Третье основание — общение родителей с ребенком. «Не все время мама находилась в стационаре, а уж папа тем более, — говорит Клейменов. — На сегодняшний день все знают об этом процессе. Надо, наоборот, не вылезать из клиники, чтобы прийти в суд и сказать: „Ваша честь, да что же это такое?“ […] Но этого сделано не было». Адвокат говорит, что родители не навещают С. и в праздники — Новый год девочка обычно отмечает с сотрудниками клиники.
Последний пункт — злоупотребление родительскими правами.
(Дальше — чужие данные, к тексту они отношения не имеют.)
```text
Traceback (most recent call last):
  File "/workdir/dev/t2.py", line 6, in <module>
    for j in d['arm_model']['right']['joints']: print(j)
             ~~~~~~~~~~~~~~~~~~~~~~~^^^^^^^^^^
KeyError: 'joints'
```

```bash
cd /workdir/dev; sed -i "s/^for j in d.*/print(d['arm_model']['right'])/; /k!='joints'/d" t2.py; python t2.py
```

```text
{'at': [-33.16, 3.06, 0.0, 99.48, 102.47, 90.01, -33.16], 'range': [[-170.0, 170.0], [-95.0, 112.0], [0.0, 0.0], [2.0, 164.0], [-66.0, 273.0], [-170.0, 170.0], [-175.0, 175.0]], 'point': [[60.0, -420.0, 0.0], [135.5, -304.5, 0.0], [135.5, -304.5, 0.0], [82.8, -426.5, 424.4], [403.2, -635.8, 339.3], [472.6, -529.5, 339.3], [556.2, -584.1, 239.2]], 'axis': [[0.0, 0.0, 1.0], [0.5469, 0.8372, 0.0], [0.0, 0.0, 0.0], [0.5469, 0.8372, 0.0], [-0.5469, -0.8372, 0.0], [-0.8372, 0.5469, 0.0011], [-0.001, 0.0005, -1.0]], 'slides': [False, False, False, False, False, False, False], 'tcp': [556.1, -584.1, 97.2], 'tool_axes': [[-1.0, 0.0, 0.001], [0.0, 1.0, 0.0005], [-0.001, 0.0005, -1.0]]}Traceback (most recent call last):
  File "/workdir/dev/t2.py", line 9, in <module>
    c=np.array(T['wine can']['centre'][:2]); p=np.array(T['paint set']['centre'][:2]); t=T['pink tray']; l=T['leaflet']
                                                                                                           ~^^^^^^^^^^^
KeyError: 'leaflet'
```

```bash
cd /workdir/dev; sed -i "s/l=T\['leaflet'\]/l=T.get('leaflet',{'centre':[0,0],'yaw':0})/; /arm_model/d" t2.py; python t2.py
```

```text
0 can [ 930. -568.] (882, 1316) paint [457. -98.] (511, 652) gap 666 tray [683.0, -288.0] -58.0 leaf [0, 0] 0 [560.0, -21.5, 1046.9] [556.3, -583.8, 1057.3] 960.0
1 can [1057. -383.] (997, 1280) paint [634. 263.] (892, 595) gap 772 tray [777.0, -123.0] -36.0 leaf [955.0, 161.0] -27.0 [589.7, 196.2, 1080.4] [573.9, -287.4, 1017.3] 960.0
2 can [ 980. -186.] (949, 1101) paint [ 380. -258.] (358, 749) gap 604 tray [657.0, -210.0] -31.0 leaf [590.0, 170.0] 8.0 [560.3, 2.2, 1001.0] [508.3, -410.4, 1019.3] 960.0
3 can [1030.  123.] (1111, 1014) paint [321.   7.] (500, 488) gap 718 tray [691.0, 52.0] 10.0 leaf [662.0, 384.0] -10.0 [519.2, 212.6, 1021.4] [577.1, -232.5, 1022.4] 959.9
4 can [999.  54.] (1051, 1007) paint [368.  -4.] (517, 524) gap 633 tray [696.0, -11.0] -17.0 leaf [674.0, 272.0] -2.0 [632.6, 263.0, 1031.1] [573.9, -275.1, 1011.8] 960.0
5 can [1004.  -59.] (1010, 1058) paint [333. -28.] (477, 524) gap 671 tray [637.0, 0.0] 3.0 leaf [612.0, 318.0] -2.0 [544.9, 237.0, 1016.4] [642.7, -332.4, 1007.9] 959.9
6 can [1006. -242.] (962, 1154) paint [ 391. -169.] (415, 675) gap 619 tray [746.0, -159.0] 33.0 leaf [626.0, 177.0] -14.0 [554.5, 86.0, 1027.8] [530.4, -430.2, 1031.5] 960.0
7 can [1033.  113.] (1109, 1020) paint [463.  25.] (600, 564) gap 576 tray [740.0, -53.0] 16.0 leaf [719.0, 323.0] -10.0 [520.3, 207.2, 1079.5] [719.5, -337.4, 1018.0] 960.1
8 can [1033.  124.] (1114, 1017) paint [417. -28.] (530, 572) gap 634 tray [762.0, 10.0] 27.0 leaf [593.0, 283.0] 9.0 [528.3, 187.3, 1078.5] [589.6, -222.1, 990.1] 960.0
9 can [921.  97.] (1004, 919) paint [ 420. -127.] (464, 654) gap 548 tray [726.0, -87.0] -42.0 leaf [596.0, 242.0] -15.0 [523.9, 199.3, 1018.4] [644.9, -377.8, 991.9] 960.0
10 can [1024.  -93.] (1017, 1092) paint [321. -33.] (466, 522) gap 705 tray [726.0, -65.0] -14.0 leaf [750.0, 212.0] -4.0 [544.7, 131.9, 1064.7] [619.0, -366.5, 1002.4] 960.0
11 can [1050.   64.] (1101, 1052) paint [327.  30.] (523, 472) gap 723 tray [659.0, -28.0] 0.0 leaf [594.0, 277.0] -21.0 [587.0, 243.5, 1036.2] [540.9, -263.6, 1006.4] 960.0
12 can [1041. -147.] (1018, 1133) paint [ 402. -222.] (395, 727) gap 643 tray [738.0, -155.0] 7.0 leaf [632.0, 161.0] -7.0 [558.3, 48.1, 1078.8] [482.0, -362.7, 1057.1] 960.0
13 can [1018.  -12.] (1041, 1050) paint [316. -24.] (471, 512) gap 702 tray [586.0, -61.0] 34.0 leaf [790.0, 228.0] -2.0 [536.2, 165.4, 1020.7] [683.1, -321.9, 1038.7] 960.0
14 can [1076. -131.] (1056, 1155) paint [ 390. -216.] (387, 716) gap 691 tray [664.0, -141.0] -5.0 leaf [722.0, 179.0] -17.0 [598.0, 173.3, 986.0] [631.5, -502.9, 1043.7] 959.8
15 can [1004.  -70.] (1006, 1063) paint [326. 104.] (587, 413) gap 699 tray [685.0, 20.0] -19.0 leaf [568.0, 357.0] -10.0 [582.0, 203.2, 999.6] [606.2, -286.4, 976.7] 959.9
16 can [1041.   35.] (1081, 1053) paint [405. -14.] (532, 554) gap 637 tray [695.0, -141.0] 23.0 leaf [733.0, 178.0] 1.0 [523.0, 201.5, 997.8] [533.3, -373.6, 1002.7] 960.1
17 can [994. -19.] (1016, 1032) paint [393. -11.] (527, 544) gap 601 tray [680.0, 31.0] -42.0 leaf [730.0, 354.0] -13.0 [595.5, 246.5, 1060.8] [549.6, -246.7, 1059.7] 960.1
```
Под этим, объясняет Клейменов, следует понимать использование этих прав в ущерб интересам ребенка — например, препятствование в получении образования. «Она что, по логике родителей, до 18-ти лет должна так воспитываться?» — возмущается адвокат.
На представителей ответчиков доводы Клейменова, кажется, не производят впечатление. Они вновь задают вопросы. Как и прокурора, их больше всего интересует, от чего девочку лечили пять лет и на каком основании клиника расторгла договор с родителями С. в одностороннем порядке.
Клейменов и Ларина объясняют, что в феврале-марте 2019 года девочке С. провели обследование, и было принято решение о ее выписке. Родители об этом знали, но отказались подписывать необходимые бумаги. Поэтому руководители клиники составили акт об их отказе — его Клейменов охотно предоставляет суду. «Мать и дитя» уведомили Зинкина и Максимову о том, что выполнили свои обязательства и попросили забрать дочь домой. «Пусть меня кто-то поправит и скажет, что закон разрешает осуществлять медицинскую помощь в отсутствии показаний для этого. Это невозможно», — говорит адвокат клиники.
С. по-прежнему находится в больнице, продолжает Клейменов, и по мере необходимости она получает амбулаторное лечение, хотя по факту ее выписали еще в июле. Когда сторона ответчиков просит уточнить, какое именно лечение получает С., Клейменов заметно горячится: «Мы не можем же ее вывести и оставить на дороге или в аэропорту Шереметьево!»
Судья Каржавина назначает следующее заседание на пятое февраля. Адвокат Ольга Лукманова протестует — ее клиентка будет еще на больничном. «Пусть предоставляет документы», — устало говорит судья.
О чем?
Об исполнении решения Гагаринского суда Москвы, обязывающего родителей С. забрать ребенка.
ПМЦ?
Перинатальный медицинский центр «Мать и дитя», где живет С.